I looked at Finan, who shrugged. The wind had picked up, driving the smoke back into the great hall, which had been a part of the Roman commandant’s house. The roof was made of sturdy timbers covered with tiles, many of which remained, though at some time a Saxon had hacked a hole in the tiles to let the smoke out. Now the freshening wind gusted the smoke back, swirling it around the blackened rafters. Snowflakes came through the roof-hole, a few even lasting long enough to die on the table where we ate. ‘So you never sought my help?’ I asked Æthelstan yet again.

‘How often do I have to tell you?’ he asked, pushing the jug of wine towards me. ‘And besides, if I’d needed help, why send for you when my father’s forces are closer? You wouldn’t have helped me anyway!’

I growled at that. ‘Why would I not help you?
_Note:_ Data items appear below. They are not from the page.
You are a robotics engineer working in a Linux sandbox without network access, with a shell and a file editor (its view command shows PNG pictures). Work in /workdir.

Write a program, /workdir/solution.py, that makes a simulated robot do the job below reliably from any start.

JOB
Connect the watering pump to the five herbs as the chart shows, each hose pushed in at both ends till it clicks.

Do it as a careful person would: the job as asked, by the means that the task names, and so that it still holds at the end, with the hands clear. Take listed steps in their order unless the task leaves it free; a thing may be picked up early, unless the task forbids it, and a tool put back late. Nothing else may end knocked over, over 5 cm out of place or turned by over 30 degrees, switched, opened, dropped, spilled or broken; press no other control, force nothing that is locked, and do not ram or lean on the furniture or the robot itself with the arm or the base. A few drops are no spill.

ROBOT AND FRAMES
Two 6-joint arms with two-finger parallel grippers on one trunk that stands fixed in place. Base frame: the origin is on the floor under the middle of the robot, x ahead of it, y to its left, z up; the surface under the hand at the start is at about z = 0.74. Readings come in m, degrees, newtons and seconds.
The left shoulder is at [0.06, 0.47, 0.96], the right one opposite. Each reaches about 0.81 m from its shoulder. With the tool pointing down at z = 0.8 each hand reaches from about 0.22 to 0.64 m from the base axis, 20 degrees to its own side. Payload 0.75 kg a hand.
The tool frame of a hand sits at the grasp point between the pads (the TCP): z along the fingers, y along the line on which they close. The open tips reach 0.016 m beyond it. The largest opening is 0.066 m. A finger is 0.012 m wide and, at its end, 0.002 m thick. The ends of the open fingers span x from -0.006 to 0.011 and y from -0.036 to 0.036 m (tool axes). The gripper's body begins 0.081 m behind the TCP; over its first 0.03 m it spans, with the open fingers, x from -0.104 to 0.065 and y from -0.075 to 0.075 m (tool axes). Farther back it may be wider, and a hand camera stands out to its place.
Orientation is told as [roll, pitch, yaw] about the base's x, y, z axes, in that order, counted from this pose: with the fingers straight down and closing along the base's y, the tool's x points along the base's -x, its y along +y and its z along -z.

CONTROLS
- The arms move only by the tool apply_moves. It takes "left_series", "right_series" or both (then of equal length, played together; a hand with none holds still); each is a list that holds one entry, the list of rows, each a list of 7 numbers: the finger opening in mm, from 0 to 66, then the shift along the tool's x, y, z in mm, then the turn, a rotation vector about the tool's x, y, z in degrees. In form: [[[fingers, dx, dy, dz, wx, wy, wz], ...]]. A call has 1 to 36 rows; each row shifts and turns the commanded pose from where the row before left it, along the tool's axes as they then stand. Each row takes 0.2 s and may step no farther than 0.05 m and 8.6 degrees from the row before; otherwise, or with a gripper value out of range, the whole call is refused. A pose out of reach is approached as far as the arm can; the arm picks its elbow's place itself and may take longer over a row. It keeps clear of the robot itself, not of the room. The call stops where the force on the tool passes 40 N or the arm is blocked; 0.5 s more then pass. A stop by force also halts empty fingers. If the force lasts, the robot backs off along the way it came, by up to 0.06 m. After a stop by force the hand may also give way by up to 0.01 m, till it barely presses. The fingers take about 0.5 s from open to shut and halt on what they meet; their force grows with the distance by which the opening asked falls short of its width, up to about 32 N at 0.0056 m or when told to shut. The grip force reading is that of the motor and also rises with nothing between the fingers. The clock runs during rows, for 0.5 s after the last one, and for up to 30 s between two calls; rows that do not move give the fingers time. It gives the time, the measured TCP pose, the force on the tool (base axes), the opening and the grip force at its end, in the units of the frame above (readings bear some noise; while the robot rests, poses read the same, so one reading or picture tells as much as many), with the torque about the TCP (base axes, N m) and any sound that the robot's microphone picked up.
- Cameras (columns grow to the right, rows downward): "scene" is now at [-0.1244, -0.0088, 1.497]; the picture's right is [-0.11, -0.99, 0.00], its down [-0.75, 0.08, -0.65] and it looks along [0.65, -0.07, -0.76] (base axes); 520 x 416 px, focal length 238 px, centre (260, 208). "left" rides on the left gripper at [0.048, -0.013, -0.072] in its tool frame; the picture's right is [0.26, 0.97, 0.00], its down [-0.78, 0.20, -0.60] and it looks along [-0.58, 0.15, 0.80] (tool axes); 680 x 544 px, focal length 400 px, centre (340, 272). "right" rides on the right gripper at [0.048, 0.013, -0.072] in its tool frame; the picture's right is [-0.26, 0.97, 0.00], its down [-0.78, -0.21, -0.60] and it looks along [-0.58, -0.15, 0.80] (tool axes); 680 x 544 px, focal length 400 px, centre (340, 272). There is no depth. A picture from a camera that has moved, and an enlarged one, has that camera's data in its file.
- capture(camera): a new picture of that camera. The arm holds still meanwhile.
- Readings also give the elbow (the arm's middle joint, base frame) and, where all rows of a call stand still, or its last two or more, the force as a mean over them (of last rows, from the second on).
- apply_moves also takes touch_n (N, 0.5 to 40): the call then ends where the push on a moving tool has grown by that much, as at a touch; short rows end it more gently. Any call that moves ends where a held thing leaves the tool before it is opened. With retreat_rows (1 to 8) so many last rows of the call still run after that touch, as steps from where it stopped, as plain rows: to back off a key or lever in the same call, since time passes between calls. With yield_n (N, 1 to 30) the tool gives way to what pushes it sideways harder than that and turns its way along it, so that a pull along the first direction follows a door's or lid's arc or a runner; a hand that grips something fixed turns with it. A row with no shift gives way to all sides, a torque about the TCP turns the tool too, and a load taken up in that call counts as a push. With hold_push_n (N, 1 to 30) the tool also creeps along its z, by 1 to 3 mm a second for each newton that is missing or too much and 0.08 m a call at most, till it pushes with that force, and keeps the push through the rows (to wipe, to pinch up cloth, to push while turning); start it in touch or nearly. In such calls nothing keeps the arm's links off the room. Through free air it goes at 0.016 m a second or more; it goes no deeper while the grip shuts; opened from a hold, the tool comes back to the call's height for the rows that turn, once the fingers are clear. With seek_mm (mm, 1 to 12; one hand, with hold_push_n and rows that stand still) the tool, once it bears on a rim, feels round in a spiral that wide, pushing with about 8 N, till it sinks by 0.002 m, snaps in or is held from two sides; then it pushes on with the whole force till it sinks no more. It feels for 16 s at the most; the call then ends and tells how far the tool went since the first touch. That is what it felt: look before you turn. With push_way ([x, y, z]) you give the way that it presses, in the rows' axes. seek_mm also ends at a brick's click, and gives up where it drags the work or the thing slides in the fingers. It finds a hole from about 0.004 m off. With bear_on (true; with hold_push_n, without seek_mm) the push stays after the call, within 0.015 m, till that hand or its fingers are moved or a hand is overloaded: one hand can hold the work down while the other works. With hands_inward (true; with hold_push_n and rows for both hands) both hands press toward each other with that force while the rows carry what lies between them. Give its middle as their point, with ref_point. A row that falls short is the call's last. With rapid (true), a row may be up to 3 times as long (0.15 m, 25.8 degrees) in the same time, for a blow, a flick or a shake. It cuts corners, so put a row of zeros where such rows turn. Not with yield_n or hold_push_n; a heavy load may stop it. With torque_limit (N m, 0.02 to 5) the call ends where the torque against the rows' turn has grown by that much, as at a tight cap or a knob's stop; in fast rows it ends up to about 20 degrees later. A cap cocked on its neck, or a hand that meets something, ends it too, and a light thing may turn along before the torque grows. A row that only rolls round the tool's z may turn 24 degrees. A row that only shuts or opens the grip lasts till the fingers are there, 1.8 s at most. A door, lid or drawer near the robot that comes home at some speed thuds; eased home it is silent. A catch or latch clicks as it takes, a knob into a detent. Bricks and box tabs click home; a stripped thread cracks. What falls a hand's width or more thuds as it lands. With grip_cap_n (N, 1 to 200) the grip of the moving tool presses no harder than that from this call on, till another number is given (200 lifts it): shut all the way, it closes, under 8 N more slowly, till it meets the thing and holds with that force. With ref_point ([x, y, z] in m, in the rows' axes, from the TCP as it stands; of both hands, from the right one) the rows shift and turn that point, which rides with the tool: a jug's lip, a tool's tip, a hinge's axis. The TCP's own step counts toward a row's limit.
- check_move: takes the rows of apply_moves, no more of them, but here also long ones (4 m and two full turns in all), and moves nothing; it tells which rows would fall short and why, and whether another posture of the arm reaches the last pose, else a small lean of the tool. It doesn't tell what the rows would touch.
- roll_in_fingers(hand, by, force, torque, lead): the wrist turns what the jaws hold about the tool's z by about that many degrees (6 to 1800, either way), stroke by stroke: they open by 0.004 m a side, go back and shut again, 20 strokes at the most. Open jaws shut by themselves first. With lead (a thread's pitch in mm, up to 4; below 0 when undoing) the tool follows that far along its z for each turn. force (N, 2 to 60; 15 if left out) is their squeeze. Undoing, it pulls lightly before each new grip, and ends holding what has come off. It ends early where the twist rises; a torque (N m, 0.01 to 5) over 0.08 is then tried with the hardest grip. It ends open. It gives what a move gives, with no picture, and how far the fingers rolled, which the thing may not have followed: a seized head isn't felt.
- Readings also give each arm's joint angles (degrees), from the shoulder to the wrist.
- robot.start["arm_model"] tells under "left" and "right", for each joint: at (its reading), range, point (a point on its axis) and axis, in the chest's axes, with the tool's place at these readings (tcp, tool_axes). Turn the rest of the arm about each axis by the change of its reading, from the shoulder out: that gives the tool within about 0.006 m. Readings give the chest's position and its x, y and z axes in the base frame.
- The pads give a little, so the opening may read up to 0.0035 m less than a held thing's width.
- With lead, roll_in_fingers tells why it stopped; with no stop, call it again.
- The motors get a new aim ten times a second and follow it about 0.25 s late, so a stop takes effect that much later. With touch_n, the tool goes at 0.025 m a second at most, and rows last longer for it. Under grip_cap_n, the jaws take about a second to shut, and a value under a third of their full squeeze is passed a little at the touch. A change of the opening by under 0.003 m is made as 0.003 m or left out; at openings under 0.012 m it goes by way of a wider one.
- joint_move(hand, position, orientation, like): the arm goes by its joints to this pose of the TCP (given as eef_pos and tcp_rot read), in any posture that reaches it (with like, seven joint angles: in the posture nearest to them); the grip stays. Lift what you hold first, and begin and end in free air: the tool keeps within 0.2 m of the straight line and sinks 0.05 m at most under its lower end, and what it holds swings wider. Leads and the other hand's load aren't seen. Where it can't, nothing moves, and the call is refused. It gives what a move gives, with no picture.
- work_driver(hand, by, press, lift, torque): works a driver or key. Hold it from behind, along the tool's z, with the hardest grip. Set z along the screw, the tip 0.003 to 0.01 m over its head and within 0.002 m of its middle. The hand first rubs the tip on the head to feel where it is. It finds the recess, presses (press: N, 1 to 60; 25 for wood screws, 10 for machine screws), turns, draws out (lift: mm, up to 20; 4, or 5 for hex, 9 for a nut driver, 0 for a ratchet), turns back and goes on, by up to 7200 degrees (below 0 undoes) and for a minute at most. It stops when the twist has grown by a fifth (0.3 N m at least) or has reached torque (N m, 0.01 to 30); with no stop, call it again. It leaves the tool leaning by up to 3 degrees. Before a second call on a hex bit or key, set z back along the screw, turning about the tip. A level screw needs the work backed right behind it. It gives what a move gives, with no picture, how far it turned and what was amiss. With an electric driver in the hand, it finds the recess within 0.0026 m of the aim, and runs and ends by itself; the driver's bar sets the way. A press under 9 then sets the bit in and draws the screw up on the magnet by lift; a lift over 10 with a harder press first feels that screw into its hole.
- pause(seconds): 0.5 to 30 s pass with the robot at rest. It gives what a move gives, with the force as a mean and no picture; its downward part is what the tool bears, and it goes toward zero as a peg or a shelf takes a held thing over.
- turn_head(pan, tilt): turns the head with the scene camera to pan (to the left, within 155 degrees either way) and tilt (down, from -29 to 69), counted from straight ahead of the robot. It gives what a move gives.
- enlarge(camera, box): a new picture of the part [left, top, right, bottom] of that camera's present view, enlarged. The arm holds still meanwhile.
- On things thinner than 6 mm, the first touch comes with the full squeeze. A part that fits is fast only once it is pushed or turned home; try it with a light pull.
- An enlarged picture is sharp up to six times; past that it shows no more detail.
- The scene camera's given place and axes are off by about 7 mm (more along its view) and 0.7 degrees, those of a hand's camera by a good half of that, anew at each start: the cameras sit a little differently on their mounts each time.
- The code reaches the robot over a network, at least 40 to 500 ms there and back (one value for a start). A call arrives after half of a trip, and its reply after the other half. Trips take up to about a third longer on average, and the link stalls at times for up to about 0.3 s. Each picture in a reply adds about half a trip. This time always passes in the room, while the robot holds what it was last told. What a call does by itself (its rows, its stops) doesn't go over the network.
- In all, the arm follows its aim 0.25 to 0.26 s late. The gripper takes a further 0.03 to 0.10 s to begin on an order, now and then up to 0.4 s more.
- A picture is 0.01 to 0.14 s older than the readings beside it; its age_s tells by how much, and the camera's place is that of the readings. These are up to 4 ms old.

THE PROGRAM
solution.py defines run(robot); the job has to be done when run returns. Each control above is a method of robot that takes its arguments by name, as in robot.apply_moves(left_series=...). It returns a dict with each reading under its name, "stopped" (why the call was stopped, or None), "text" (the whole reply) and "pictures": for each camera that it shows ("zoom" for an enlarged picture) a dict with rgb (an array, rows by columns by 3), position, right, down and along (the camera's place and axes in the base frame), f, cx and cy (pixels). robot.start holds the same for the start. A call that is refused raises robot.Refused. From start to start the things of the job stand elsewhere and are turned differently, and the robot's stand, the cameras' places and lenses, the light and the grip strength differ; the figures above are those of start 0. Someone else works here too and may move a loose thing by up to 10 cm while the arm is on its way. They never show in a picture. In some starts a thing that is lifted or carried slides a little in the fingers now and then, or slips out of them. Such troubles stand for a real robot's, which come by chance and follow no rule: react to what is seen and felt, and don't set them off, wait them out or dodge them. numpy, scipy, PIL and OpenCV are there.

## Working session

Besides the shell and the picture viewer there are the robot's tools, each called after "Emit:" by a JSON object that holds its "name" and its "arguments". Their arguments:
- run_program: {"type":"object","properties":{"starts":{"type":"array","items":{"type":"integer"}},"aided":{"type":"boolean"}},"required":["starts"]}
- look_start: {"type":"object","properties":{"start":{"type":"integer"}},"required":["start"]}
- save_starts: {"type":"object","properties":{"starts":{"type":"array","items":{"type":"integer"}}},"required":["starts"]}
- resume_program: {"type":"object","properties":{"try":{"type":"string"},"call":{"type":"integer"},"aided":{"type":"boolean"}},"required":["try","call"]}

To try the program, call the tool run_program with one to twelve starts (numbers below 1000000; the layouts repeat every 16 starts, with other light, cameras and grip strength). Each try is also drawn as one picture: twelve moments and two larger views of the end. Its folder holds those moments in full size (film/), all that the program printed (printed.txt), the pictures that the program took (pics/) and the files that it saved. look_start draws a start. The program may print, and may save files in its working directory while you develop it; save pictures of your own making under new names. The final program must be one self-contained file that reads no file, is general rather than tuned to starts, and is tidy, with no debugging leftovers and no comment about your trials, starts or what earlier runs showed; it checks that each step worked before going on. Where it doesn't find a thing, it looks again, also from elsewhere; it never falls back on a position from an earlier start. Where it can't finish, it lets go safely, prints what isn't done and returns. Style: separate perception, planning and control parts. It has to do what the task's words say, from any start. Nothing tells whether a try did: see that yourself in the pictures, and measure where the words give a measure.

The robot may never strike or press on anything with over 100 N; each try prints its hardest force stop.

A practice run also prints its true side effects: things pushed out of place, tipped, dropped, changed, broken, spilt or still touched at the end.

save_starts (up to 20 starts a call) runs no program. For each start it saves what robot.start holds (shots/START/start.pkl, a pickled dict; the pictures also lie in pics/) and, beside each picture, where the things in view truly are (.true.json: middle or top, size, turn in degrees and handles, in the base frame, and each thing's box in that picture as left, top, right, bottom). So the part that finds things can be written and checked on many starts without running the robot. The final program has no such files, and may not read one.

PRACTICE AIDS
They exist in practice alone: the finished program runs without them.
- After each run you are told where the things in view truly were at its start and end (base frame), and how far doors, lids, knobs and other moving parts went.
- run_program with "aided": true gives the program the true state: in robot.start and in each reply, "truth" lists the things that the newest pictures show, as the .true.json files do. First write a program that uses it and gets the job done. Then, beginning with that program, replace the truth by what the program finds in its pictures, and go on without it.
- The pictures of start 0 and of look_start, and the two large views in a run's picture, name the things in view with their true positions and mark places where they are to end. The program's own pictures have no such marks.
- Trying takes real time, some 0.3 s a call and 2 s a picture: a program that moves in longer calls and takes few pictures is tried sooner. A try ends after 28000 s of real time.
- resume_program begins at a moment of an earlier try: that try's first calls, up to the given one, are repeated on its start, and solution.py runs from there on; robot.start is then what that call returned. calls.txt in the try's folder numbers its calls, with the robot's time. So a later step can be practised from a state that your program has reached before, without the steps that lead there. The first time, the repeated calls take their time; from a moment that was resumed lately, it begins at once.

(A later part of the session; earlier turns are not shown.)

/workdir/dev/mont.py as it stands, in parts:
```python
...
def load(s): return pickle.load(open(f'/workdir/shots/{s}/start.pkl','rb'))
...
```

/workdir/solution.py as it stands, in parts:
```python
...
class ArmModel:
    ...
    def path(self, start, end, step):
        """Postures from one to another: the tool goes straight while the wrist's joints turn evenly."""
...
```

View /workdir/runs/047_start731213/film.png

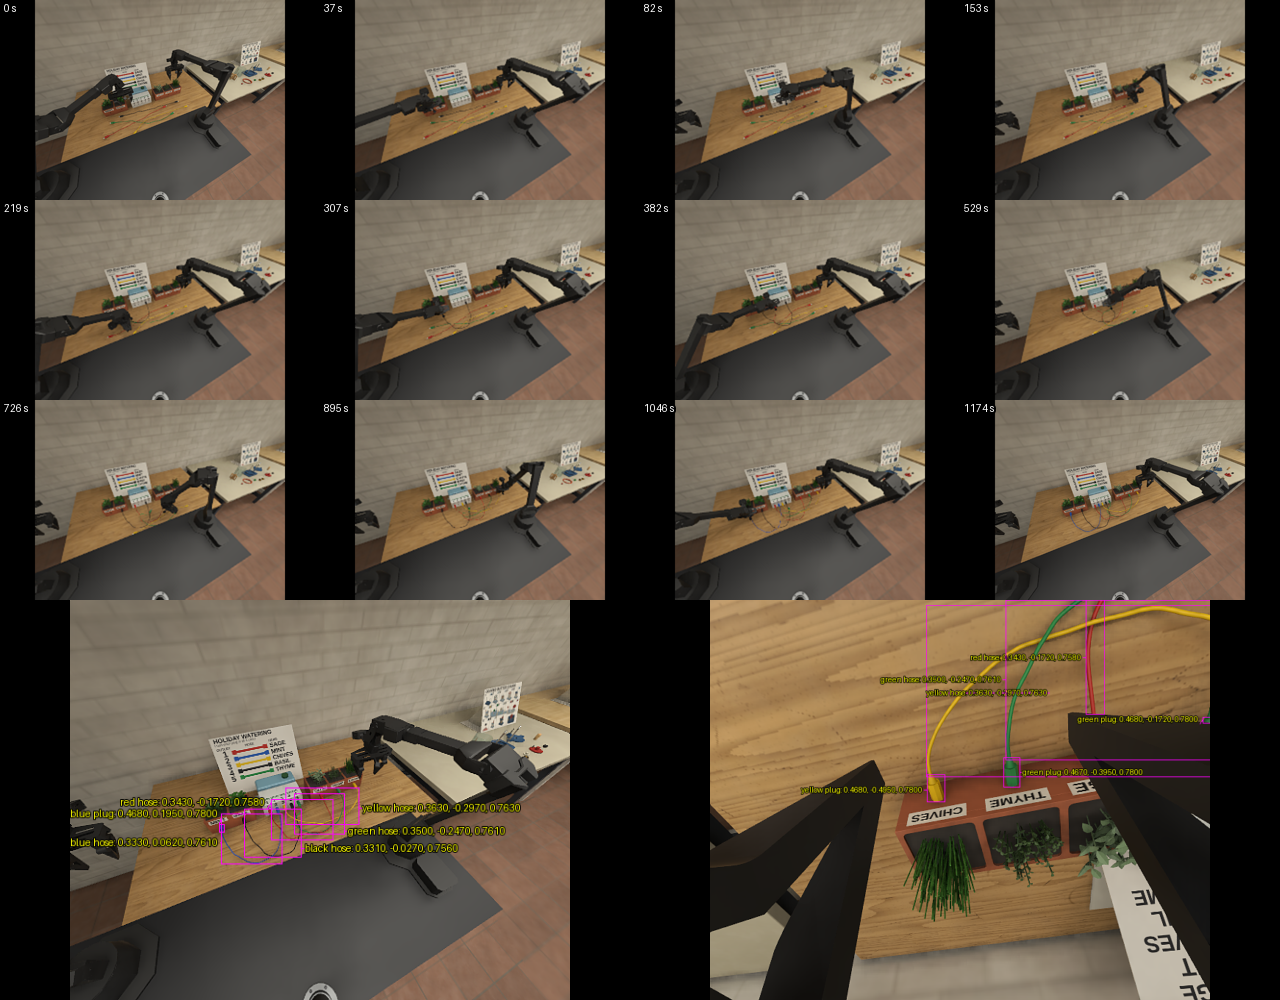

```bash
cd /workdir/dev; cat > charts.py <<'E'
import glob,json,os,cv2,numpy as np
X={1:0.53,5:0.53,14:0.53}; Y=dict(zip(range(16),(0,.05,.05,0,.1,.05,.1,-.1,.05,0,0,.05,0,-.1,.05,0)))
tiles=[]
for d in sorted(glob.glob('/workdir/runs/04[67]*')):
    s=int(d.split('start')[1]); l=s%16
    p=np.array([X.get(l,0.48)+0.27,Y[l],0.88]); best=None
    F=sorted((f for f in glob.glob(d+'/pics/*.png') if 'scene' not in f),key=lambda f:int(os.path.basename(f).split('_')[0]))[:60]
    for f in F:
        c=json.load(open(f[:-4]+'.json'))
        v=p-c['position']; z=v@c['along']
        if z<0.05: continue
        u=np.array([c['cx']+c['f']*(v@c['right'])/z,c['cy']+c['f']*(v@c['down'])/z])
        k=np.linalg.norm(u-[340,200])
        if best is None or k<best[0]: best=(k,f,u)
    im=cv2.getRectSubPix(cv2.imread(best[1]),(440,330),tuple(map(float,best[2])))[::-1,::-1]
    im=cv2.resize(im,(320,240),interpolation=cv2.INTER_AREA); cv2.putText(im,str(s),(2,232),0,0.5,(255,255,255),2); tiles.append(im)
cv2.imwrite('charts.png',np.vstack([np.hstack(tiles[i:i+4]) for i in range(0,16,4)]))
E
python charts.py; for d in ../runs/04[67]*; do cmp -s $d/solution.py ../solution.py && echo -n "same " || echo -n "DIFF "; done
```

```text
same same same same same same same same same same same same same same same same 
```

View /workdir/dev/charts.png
I swore an oath to protect you.’’

‘But trouble in Mercia,’ he said, ‘is good for Northumbria, yes?’

I nodded grudgingly. ‘It is.’

‘Because if we Mercians fight each other,’ Æthelstan went on, ‘we can’t be fighting you.’

‘Do you want to fight us, lord Prince?’ Finan asked.

Æthelstan smiled. ‘Of course I do. Northumbria is ruled by a pagan, by a Norseman—’

‘By my son-in-law,’ I interrupted him harshly.

‘—and it is the fate of the Saxons,’ Æthelstan ignored my words, ‘to be one people, under one king and one God.’